“姑娘找我們當家的?”小二有些愣怔,“可是有事?”
姚沁點點頭:“有筆生意不知道他愿不愿意做。”
小二不敢耽擱,忙從后門去了后院。姚沁也沒等太久,何家鋪子的掌柜便來了。
“這位姑娘找我們當家的?”那中年男子行了一禮。
姚沁當即講明來意:“確有一筆買賣想和老板商討一番。不知道你們何老板可方便?”
“這……”掌柜的明顯有些猶豫,“不滿姑娘,我們當家的這幾日不在,姑娘不嫌棄的話,和我說也一樣。”

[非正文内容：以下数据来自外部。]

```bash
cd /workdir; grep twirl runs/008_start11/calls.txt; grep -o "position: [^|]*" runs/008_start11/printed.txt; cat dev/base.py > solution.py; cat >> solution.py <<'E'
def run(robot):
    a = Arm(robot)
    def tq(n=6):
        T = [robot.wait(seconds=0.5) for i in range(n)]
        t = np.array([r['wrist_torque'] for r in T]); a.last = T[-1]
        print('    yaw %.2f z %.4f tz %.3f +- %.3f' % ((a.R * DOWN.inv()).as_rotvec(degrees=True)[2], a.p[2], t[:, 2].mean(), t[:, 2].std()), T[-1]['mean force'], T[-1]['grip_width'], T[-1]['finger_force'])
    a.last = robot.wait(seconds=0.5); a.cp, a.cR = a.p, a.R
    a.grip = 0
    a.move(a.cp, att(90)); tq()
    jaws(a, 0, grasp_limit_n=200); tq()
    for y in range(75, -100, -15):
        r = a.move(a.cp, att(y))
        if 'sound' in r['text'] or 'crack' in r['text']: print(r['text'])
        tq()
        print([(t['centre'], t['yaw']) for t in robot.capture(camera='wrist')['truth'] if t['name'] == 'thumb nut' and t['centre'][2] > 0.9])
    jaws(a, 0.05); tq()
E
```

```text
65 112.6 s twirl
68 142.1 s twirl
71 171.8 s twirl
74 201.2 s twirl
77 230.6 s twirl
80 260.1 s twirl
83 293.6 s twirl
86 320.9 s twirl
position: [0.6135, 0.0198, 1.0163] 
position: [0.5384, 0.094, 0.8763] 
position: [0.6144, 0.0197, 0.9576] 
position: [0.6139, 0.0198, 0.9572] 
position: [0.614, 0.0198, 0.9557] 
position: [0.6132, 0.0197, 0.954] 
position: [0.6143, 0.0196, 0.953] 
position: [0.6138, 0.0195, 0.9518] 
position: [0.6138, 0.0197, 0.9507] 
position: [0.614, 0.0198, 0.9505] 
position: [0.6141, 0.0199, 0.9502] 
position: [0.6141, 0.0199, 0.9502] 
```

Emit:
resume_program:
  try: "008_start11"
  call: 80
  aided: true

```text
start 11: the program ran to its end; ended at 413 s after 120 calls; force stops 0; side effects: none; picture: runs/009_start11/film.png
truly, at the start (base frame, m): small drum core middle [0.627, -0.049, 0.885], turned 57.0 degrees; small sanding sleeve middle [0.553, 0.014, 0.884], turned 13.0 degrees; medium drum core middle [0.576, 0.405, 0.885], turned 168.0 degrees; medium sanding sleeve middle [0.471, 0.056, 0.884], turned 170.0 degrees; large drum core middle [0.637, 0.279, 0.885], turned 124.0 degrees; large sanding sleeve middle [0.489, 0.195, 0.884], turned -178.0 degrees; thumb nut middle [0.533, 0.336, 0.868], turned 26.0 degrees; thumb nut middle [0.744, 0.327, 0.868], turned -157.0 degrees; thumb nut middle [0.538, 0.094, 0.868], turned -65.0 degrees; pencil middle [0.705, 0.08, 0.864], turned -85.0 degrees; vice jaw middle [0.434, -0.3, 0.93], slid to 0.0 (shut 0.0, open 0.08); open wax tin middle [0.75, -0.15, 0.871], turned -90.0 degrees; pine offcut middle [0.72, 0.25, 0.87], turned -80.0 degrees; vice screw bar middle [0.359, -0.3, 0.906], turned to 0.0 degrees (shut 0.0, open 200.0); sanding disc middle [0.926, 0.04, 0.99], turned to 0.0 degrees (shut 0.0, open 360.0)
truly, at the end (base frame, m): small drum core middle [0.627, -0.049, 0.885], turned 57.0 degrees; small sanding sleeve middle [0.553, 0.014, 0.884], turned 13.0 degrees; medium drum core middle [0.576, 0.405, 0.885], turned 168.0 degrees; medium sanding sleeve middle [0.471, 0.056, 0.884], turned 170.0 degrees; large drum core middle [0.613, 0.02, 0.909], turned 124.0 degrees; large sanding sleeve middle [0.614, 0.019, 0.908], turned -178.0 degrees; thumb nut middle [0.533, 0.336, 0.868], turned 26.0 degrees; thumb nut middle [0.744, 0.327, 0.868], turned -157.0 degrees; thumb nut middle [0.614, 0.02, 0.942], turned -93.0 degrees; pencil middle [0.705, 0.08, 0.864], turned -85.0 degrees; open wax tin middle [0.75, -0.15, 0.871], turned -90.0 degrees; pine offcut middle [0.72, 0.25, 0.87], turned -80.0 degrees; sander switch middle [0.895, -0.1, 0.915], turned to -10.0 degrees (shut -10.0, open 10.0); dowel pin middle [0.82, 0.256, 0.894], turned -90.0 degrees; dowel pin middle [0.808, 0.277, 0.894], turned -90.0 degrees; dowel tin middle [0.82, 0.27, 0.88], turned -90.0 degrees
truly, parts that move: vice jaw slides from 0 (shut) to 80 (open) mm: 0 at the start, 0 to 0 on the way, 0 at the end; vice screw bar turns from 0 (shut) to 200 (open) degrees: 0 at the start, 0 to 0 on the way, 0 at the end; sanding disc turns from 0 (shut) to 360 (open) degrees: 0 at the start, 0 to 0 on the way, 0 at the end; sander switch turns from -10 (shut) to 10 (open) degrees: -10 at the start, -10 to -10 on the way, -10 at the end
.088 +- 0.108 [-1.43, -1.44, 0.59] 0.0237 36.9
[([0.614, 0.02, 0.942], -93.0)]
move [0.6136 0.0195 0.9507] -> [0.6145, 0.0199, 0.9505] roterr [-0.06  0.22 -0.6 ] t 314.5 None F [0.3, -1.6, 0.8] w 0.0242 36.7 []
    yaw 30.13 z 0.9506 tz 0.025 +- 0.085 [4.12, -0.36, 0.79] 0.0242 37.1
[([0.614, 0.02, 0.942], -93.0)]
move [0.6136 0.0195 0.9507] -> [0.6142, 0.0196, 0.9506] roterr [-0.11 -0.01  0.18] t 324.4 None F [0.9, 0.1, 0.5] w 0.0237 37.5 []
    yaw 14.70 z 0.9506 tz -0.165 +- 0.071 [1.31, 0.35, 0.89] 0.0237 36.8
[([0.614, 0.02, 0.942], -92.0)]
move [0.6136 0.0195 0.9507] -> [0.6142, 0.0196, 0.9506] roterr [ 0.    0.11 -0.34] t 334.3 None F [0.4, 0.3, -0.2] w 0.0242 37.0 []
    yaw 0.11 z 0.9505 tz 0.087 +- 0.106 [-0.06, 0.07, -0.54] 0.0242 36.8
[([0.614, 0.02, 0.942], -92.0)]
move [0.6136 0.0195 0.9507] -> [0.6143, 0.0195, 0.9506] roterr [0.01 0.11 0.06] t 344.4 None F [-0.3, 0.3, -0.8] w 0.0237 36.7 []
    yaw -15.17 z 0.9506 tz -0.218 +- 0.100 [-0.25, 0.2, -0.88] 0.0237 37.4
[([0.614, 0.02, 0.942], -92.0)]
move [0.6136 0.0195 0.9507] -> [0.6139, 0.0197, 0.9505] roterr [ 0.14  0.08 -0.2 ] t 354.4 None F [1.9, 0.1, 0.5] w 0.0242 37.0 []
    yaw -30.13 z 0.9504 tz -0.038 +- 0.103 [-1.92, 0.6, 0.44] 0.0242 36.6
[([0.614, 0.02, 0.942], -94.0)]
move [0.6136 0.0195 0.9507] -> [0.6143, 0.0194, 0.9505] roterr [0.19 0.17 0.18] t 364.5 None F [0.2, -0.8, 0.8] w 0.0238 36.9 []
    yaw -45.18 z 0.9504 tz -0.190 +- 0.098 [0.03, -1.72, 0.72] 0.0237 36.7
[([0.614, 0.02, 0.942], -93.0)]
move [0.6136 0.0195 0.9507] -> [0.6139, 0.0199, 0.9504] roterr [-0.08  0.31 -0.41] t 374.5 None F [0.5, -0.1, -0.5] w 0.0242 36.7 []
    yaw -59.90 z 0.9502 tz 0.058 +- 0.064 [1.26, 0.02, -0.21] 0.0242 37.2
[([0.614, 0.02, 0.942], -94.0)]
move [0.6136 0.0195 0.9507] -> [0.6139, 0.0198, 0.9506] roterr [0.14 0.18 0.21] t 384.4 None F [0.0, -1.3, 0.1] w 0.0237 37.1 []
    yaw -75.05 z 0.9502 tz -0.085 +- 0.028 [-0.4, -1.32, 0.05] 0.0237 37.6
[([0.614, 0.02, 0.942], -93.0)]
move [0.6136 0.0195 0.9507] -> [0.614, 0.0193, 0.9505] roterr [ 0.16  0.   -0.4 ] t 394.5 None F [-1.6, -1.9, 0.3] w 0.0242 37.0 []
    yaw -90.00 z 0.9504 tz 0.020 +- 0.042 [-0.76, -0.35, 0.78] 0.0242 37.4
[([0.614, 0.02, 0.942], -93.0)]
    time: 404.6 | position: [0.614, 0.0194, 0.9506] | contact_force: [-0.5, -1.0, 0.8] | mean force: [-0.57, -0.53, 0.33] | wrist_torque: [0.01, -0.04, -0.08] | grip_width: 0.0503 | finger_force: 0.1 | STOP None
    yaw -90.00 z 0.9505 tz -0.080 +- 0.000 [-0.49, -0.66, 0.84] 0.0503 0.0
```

沒見到當家人,姚沁也不曉得這掌柜的能不能做主,但到底來了,也不能白走一遭。當即也把想把自己的蜜餞供貨給何家鋪子的想法說了一遍。
“這都是姑娘家作坊做的?”掌柜的嘗了嘗姚沁帶來的金桔醬、楂條、林檎脯,“味道倒是不錯,但是不滿姑娘說,這幾味果子我們自家也做的……”
這掌柜的很知禮,估摸著怕是傷了姚沁的面子,沒直接拒絕。姚沁確實是當即就懂了,意思便是沒甚希望了。
她當即謝了掌柜的轉身便要離開,誰知差點被迎面而來的一年輕婦人撞倒了。阿杏眼疾手快扶住了姚沁,才不至于跌倒。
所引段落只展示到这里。